Declan Rice, o novo orgulho da academia do West Ham
O trabalho de Manuel Pellegrini à frente do West Ham ainda engatinha. Quando chegou a Londres, com um contrato de três anos, sabia que teria de trabalhar muito. O trabalho de remodelação dos Hammers foi intenso em sua primeira temporada. Chegaram novos jogadores em todos os setores e o clube, inclusive, bateu seu recorde de gastos em uma só contratação, tirando Felipe Anderson da Lazio. Entretanto, da 1ª até a última rodadas da Premier League, uma coisa não mudou: a titularidade do garoto Declan Rice.
Solução caseira
Uma das primeiras coisas que Pellegrini percebeu ao assumir o comando londrino foi a necessidade de reforços para o meio-campo, especialmente para as funções mais defensivas. Ainda que o capitão Mark Noble mantenha seu estatuto como grande referência, o futebol, em si, já não é o mesmo de outros tempos. Muito menos a vitalidade — tão necessária no setor. Sem Cheikhou Kouyaté, vendido ao Crystal Palace, o setor ficou enfraquecido, restando apenas Pedro Obiang, e foi preciso procurar soluções.

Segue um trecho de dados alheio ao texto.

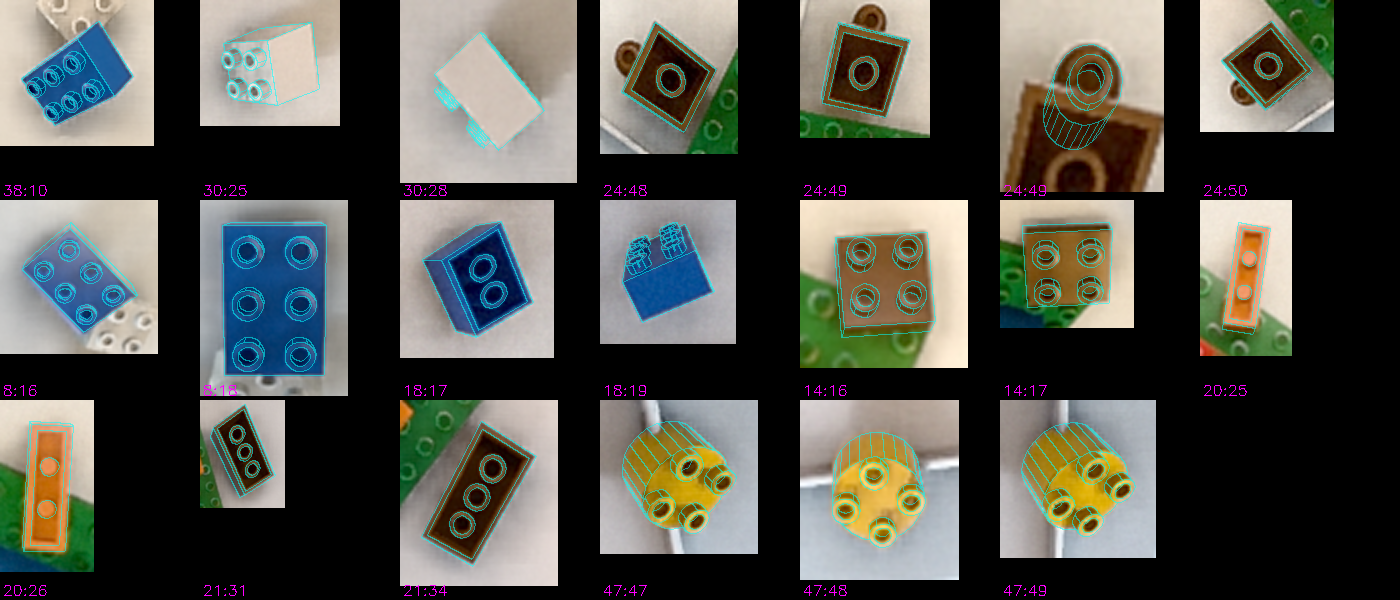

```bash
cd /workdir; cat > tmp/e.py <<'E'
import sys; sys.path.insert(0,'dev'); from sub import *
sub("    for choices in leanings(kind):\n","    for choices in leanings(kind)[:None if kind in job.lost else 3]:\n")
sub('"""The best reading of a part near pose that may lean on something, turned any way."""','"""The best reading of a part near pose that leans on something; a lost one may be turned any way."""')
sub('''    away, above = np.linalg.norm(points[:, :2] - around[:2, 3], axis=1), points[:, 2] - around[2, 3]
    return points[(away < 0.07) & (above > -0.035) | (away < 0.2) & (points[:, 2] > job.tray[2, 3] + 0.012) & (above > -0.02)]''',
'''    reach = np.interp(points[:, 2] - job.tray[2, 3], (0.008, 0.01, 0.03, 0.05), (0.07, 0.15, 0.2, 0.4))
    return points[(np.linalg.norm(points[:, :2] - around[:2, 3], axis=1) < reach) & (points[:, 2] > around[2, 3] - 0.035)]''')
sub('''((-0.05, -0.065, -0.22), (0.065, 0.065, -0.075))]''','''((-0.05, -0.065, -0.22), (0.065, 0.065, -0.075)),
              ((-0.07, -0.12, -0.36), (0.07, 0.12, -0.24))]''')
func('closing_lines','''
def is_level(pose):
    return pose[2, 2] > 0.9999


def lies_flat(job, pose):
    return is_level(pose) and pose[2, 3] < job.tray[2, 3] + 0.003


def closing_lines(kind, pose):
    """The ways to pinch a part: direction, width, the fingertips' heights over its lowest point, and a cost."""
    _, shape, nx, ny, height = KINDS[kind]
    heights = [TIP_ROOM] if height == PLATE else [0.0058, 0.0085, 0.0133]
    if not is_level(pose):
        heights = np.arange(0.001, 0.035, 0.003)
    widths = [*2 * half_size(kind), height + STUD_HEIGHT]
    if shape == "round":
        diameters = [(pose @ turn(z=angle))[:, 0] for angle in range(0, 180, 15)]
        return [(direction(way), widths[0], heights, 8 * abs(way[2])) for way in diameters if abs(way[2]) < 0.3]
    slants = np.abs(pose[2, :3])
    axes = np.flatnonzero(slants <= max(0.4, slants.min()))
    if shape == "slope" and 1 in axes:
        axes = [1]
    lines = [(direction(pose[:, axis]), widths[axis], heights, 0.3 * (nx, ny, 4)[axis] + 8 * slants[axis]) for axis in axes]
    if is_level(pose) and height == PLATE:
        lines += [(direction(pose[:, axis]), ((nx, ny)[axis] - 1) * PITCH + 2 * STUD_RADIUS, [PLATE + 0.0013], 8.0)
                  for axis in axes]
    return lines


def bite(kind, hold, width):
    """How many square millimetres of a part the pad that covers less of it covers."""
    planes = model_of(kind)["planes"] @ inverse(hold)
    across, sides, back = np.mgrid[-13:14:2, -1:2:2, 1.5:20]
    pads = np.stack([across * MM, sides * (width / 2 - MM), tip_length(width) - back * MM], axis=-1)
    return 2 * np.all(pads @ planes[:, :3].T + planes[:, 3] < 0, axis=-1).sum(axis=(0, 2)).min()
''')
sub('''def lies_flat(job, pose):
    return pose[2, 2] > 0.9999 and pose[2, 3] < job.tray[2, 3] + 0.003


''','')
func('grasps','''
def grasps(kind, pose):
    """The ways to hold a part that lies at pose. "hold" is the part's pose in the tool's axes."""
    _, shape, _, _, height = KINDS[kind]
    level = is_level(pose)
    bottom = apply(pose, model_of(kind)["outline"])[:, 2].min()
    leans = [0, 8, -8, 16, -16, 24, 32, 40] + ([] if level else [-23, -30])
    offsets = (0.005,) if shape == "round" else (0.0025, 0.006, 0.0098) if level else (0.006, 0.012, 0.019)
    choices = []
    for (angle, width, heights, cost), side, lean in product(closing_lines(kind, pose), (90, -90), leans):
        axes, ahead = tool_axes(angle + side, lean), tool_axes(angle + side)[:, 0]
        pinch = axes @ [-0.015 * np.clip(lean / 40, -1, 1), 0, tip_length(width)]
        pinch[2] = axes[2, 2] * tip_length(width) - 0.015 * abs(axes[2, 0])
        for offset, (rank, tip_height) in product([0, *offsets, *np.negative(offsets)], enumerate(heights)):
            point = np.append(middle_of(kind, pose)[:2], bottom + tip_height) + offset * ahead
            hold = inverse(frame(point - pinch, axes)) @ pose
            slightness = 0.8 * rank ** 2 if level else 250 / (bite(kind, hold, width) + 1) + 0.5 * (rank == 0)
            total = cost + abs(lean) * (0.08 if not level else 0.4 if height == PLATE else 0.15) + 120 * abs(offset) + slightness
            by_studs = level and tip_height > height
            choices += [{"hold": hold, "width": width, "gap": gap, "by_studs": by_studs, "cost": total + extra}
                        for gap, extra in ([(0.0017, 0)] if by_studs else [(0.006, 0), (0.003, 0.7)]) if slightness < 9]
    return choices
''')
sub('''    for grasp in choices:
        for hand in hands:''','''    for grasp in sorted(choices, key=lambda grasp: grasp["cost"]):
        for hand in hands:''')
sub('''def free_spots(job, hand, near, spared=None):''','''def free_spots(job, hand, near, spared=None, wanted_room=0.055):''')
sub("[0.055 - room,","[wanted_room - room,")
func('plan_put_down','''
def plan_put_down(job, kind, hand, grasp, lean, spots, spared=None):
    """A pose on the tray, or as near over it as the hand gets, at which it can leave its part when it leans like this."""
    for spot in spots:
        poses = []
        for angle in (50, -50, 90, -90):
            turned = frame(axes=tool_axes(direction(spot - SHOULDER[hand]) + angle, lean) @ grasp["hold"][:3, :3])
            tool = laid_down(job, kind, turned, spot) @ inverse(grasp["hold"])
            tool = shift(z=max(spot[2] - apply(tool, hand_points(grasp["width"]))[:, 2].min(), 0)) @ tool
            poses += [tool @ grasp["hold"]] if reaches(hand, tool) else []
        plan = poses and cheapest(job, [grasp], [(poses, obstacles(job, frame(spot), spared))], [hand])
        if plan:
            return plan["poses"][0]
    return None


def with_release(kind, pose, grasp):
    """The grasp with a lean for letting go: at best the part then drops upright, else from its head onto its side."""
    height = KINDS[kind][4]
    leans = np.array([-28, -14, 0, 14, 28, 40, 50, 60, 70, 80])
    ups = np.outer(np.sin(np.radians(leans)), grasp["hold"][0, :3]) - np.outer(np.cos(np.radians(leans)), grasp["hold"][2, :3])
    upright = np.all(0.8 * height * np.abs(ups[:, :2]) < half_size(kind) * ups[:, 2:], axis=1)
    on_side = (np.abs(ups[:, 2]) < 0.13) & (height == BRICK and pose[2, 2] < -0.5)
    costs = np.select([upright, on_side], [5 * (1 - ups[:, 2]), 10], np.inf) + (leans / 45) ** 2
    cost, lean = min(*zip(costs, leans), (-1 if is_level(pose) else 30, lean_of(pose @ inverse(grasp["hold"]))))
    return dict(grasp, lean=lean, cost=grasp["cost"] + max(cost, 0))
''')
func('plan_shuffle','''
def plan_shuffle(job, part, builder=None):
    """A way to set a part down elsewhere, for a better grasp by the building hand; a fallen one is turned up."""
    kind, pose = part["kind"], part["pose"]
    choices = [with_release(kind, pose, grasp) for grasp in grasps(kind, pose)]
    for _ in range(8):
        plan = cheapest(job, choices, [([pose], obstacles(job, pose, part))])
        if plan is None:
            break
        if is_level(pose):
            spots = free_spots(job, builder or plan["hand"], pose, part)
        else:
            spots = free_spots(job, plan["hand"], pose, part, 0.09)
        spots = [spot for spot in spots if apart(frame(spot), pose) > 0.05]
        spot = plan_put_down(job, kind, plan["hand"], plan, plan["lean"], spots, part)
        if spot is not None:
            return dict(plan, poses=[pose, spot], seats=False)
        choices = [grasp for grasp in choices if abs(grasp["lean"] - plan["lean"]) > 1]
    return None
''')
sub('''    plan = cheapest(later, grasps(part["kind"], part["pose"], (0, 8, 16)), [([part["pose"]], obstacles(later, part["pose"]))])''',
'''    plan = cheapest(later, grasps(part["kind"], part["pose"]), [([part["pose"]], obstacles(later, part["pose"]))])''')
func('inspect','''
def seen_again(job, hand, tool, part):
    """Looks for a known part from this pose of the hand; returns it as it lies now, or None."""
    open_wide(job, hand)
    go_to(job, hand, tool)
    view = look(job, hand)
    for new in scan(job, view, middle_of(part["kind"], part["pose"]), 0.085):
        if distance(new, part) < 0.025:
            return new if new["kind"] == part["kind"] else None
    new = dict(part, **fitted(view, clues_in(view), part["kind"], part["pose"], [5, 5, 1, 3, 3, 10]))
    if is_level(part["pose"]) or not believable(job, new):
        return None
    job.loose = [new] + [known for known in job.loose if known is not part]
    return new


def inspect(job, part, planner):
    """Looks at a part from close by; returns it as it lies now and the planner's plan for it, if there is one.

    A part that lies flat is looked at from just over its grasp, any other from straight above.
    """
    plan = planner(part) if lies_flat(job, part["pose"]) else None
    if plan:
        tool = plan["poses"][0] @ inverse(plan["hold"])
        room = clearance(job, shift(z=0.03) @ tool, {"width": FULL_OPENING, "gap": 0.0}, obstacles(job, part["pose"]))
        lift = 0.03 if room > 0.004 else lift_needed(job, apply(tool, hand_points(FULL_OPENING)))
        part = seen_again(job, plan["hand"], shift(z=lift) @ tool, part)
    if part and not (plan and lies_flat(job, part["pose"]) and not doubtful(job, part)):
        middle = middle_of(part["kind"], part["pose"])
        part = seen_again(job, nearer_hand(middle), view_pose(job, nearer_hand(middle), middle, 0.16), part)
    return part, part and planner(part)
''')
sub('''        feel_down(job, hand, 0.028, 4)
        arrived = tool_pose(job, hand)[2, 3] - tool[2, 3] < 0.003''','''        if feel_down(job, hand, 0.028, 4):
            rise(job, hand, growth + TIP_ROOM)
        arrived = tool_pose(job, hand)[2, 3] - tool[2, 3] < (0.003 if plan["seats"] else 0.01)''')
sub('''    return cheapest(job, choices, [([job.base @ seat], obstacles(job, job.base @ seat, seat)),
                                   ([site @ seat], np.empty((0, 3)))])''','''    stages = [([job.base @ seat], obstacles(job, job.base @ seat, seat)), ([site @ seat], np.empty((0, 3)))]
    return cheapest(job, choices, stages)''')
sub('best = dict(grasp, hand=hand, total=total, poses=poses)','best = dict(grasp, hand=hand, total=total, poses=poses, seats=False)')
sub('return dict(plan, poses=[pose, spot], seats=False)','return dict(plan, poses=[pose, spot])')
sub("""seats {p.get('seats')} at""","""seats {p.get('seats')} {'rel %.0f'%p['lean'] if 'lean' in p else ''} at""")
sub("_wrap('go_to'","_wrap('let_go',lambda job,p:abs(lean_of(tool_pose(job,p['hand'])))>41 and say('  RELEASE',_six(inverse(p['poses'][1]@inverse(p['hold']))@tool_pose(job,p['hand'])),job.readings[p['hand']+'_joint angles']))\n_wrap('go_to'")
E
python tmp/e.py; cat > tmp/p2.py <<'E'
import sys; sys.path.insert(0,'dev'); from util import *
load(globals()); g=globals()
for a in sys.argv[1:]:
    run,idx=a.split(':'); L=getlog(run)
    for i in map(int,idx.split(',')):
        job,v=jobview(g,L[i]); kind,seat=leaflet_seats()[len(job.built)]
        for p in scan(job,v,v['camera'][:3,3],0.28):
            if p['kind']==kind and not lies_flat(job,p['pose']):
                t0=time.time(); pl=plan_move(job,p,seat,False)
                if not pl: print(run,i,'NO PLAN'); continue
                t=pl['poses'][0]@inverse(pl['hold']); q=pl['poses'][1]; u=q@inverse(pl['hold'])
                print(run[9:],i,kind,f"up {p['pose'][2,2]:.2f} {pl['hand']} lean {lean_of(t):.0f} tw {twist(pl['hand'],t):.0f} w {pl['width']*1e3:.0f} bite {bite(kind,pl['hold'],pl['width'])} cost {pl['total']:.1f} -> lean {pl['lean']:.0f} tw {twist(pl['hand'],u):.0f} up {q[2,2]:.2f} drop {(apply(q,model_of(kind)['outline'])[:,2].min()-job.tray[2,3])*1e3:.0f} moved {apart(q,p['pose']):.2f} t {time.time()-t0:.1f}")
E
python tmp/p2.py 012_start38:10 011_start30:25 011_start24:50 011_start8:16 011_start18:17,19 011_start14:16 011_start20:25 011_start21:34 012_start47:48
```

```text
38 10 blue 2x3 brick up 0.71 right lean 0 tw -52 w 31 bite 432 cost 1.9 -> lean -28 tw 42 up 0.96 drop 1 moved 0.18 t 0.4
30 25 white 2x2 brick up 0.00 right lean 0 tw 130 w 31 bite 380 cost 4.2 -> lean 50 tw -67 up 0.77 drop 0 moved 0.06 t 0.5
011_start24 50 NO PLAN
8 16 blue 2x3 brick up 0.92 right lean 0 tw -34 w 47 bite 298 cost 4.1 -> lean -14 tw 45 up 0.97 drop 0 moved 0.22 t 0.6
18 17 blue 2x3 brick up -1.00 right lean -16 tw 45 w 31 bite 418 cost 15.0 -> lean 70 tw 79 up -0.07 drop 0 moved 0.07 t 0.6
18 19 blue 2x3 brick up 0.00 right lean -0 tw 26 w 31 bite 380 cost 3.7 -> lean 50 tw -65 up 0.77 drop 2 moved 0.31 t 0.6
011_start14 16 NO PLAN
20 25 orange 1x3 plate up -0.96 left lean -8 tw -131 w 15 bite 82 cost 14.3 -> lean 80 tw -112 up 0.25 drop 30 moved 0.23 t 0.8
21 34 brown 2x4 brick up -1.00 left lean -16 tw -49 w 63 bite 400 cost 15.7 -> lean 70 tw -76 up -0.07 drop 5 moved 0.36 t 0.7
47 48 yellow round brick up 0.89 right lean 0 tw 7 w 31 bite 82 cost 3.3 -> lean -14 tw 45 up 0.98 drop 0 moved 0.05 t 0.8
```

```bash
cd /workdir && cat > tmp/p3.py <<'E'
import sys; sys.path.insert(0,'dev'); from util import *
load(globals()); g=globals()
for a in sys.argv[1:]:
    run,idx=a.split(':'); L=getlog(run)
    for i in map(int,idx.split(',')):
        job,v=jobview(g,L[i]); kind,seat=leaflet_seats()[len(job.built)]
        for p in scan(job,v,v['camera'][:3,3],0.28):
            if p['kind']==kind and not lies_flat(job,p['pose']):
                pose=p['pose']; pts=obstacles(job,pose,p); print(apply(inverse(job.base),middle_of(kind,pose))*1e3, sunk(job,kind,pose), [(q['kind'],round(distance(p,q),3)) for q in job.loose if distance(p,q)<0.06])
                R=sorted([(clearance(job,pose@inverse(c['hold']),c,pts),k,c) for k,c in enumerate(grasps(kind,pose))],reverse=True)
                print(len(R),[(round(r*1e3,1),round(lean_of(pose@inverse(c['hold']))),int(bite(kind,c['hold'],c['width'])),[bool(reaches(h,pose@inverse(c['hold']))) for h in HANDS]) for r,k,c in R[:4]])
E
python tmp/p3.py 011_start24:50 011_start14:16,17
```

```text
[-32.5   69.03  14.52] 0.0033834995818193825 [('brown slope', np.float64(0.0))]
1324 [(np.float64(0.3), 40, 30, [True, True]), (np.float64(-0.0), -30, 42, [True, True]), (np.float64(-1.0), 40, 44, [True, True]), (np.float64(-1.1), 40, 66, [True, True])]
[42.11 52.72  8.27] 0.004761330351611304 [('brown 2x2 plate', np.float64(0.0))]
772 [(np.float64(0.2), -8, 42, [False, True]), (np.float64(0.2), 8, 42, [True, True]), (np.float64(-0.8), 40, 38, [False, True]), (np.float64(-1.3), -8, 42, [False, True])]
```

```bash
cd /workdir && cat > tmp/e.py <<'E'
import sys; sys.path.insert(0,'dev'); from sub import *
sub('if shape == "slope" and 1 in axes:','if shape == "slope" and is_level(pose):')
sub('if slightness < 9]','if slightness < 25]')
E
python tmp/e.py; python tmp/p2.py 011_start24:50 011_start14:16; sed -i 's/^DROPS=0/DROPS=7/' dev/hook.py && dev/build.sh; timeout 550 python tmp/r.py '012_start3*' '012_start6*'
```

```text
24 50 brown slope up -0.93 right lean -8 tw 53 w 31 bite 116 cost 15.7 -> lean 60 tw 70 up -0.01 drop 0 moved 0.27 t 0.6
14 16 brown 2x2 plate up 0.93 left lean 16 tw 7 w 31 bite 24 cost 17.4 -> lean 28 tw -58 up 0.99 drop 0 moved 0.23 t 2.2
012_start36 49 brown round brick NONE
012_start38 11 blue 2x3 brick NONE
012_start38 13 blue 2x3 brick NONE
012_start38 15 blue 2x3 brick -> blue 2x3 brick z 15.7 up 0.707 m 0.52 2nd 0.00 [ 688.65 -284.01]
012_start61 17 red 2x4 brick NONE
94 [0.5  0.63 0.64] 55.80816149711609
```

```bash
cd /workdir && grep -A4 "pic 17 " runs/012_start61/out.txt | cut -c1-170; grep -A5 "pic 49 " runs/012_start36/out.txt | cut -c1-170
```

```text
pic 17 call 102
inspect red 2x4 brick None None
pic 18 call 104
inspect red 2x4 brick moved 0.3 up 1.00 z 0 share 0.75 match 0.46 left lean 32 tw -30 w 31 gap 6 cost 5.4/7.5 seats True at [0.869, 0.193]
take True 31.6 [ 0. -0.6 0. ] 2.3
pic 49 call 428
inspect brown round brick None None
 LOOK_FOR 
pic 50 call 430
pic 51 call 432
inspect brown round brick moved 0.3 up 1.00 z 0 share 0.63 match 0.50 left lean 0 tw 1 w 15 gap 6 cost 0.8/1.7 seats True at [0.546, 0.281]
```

Com um mercado não tão satisfatório, que levou o talentoso Jack Wilshere ao clube sem custos e garantiu a experiência do colombiano Carlos Sánchez. O técnico chileno teve de se virar. Mesmo porque se a situação já não era das melhores com todos à disposição, ela certamente tomou contornos dramáticos quando perdeu os dois quase de uma vez. A sorte, entretanto, se revelou na figura de uma aposta que deu certo desde o princípio.
Na última temporada, sob os comandos de Slaven Bilic e David Moyes, um garoto da base dos Hammers foi colocado à prova, cada hora em um lugar diferente — literalmente. Declan Rice foi volante, zagueiro e lateral, pela direita e também na esquerda. Revelou um potencial enorme para atuar no setor defensivo. No entanto, parecia que se afirmaria como beque. Isso tudo mudou desde o princípio do trabalho de Pellegrini.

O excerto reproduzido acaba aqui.